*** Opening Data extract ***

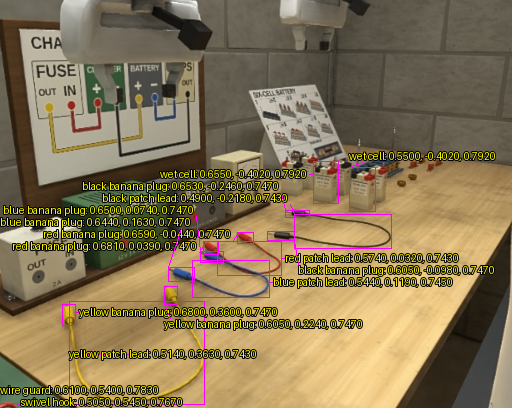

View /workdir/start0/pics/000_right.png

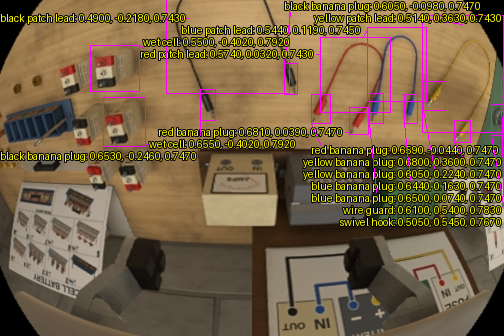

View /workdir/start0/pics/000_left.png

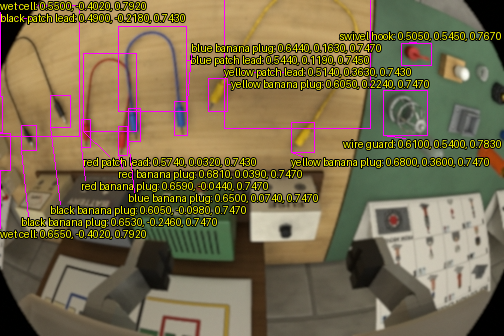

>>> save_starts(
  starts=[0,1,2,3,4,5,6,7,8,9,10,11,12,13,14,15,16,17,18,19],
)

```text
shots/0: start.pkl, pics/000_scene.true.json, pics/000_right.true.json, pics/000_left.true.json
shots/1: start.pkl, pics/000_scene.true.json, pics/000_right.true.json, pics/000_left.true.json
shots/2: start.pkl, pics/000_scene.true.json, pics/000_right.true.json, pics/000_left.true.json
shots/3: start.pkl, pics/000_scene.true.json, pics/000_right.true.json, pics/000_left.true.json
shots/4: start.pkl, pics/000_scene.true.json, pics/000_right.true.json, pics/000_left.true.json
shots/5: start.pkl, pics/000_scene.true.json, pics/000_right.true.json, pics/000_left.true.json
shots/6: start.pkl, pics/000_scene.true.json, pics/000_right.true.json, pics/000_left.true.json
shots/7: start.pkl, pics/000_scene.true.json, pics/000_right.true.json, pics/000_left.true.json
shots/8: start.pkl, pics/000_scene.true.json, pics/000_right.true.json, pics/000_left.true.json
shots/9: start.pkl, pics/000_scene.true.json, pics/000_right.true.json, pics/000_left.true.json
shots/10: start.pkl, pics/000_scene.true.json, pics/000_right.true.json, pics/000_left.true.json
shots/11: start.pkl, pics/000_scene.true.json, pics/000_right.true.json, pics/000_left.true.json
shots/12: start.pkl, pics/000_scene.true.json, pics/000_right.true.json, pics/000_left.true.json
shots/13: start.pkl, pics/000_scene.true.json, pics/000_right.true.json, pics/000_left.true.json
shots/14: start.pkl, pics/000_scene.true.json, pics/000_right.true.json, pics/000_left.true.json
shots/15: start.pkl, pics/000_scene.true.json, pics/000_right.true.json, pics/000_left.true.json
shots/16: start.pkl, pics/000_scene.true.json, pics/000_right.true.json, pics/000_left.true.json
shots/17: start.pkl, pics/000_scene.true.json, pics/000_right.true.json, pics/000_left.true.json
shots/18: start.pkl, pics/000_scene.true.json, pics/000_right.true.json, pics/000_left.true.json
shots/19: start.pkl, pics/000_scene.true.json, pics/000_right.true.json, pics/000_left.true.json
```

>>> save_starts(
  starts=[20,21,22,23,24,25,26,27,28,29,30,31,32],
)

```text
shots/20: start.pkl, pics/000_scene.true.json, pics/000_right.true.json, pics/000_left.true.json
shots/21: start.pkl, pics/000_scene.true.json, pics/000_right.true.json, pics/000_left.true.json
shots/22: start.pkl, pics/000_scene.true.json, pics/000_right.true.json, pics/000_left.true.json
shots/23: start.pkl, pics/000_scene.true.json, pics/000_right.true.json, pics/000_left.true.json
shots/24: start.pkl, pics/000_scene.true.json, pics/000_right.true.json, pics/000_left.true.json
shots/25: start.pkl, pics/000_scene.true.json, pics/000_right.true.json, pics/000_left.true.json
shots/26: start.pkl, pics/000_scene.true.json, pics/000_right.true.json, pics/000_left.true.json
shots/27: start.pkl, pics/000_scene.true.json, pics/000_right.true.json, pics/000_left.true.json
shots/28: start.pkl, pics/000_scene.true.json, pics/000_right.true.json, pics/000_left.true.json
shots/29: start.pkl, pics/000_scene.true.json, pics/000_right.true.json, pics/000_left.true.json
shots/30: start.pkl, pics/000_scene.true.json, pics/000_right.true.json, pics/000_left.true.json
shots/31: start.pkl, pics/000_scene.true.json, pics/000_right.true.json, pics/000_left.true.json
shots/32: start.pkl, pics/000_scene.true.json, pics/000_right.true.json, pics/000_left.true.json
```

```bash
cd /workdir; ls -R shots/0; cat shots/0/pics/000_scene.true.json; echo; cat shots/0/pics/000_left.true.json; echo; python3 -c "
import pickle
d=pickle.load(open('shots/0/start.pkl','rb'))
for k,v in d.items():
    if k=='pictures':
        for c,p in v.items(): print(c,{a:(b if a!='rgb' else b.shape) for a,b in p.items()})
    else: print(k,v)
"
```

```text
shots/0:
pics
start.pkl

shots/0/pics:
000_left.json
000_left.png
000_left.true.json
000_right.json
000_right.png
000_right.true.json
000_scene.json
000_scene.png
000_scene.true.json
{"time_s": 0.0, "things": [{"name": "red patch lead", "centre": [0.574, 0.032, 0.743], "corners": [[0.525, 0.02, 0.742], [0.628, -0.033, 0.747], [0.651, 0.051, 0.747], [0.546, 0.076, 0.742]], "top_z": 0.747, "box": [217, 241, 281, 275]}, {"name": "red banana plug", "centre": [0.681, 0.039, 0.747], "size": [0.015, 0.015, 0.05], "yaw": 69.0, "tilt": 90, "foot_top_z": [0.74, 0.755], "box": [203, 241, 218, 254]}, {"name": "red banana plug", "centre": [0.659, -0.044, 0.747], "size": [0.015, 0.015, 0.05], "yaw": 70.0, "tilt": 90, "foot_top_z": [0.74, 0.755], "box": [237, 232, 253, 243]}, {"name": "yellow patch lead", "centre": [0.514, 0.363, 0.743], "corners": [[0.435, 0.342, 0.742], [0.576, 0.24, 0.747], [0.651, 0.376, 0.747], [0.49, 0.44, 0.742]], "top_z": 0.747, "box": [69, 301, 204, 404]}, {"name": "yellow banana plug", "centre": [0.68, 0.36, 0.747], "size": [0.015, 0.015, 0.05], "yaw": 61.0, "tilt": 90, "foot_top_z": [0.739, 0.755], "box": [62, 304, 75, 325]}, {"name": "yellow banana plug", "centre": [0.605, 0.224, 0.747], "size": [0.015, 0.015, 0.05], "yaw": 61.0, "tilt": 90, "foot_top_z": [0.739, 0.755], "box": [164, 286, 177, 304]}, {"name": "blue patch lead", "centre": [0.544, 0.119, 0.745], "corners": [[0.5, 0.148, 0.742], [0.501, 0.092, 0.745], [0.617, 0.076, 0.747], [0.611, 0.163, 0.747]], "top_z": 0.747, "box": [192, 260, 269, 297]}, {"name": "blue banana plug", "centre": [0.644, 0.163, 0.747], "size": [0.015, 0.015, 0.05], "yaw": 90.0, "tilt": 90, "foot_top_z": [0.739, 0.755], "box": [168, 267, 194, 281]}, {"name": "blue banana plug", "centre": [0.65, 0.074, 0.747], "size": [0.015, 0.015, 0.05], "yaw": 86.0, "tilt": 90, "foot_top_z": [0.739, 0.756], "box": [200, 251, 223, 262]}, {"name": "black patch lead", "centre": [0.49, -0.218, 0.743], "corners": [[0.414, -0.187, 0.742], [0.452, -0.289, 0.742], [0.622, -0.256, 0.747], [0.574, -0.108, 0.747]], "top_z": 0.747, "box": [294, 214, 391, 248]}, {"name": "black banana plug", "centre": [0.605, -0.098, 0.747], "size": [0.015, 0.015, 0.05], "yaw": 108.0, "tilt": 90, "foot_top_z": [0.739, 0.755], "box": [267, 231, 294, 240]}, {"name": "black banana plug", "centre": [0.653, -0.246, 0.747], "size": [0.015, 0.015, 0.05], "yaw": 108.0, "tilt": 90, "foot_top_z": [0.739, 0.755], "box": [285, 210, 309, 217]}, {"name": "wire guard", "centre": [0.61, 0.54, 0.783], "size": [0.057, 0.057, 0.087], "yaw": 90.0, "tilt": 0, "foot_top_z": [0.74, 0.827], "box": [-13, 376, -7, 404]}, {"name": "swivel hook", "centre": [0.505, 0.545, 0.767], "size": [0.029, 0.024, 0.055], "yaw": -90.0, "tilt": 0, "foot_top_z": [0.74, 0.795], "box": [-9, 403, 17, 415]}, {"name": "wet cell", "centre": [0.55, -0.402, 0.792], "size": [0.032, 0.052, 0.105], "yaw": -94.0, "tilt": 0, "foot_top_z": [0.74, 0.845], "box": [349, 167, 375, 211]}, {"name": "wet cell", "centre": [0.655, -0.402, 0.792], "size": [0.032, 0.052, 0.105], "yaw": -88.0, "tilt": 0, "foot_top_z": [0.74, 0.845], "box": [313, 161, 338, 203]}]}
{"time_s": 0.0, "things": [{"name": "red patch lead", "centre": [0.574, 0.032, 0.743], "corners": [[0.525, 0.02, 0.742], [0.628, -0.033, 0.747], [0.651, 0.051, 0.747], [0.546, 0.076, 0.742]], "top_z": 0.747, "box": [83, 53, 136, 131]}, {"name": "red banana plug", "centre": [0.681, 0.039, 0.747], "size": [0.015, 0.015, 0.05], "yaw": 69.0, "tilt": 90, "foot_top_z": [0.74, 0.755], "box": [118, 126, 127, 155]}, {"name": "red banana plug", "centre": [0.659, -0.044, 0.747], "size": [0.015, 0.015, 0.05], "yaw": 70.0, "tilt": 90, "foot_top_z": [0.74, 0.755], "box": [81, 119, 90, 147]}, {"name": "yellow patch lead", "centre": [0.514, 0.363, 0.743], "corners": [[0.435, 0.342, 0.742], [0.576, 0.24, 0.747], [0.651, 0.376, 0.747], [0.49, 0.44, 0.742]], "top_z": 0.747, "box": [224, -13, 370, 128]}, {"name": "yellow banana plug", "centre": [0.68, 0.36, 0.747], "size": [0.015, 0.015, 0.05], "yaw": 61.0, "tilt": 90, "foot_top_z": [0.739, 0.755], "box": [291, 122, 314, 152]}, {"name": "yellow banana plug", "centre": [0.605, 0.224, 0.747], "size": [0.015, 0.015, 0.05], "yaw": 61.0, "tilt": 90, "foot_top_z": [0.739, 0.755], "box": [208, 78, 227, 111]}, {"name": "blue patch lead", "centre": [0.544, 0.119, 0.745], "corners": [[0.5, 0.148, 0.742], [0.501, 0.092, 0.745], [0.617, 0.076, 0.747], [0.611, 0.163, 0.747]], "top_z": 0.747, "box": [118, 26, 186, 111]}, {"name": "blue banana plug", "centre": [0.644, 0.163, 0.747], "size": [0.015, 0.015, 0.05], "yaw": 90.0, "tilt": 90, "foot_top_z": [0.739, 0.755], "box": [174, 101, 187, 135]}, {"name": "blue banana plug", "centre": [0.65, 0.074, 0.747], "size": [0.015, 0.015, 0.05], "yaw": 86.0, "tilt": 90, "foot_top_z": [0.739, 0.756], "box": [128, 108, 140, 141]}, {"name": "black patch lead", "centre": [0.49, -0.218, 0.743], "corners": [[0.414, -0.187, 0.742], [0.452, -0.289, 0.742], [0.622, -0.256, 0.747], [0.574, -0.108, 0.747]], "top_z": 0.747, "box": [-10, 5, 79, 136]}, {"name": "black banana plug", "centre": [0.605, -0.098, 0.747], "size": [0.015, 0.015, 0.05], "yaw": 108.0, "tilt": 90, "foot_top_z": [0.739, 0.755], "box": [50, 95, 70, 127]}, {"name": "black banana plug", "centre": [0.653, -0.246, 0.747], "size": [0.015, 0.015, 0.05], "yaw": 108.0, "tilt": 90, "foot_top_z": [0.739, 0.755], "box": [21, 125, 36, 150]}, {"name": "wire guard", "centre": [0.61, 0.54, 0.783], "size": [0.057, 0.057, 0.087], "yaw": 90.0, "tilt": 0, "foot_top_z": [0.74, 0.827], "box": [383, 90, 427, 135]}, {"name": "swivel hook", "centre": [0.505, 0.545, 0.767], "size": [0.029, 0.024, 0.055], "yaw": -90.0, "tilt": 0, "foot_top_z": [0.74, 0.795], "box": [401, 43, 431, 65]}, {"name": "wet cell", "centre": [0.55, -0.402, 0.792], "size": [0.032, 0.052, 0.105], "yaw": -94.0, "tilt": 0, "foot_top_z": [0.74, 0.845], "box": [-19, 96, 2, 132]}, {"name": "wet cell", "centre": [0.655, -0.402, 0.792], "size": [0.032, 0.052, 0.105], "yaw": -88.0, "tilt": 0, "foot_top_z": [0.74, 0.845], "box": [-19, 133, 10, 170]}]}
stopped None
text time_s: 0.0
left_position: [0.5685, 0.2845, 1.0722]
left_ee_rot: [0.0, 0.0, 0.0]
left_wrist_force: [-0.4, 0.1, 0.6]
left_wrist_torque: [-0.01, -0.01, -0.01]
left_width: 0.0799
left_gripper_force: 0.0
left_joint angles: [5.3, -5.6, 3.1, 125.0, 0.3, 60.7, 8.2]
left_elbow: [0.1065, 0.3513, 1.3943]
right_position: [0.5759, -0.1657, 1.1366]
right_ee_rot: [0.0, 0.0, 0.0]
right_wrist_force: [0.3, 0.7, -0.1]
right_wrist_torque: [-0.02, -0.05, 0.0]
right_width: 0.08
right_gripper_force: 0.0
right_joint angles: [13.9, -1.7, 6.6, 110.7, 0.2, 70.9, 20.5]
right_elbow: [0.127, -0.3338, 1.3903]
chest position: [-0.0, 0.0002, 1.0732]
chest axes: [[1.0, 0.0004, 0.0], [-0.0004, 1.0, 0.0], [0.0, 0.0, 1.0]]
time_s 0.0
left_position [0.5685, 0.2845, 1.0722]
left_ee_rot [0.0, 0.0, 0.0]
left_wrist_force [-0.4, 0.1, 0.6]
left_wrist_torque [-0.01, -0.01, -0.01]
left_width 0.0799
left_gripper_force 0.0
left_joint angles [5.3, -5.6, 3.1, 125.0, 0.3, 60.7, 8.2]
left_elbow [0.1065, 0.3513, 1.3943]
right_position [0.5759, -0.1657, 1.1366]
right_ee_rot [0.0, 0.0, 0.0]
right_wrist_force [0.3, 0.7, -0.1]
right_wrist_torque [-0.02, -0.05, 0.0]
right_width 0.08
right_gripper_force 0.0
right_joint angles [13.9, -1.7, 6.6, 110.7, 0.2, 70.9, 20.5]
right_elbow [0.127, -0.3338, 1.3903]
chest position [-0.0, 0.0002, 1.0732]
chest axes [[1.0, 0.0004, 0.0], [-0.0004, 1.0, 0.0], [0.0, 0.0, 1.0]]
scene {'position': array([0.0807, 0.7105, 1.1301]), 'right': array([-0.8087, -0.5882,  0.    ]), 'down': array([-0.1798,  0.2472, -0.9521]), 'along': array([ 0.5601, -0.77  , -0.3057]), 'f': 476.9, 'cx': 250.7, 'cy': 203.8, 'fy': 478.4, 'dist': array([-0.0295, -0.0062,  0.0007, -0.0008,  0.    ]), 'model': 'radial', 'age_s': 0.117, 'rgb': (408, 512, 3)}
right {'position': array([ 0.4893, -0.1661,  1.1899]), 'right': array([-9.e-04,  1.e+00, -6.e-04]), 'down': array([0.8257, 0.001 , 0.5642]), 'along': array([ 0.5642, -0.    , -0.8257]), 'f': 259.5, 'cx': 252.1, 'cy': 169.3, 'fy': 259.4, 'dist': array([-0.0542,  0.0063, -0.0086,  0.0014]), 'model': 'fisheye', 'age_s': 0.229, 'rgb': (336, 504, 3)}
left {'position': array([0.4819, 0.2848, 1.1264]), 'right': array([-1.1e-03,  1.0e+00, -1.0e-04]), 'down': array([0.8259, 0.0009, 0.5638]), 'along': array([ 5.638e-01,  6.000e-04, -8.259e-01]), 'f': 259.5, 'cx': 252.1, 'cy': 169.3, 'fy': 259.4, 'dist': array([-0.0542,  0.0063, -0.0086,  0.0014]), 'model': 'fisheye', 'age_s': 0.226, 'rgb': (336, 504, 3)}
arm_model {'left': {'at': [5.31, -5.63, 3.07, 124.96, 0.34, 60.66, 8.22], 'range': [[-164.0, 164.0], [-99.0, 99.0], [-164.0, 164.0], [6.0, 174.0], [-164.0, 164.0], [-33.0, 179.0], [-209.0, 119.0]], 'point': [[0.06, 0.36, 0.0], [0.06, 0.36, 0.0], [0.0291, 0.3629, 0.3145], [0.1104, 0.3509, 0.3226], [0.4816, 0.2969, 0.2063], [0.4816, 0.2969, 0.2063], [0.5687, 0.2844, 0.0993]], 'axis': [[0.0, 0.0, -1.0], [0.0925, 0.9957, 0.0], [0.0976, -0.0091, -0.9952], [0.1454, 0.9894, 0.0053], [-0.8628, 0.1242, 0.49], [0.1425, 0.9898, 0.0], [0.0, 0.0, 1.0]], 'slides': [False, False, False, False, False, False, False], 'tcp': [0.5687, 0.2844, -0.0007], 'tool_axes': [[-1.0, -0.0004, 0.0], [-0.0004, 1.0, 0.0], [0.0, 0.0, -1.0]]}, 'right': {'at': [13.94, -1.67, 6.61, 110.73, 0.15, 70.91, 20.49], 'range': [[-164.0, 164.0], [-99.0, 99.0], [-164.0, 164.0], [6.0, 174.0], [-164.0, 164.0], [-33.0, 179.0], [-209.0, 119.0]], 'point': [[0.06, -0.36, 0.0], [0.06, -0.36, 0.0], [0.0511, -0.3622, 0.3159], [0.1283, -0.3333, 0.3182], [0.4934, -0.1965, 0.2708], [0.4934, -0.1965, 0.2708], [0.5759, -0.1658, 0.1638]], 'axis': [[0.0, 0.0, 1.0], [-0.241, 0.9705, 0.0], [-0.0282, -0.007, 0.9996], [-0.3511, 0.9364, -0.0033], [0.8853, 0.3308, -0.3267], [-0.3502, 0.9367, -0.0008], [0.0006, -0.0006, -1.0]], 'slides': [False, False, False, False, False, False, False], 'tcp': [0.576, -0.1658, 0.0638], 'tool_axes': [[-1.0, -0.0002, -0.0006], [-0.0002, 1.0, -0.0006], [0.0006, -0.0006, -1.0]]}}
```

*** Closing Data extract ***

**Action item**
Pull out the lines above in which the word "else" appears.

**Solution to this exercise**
        for c,p in v.items(): print(c,{a:(b if a!='rgb' else b.shape) for a,b in p.items()})
    else: print(k,v)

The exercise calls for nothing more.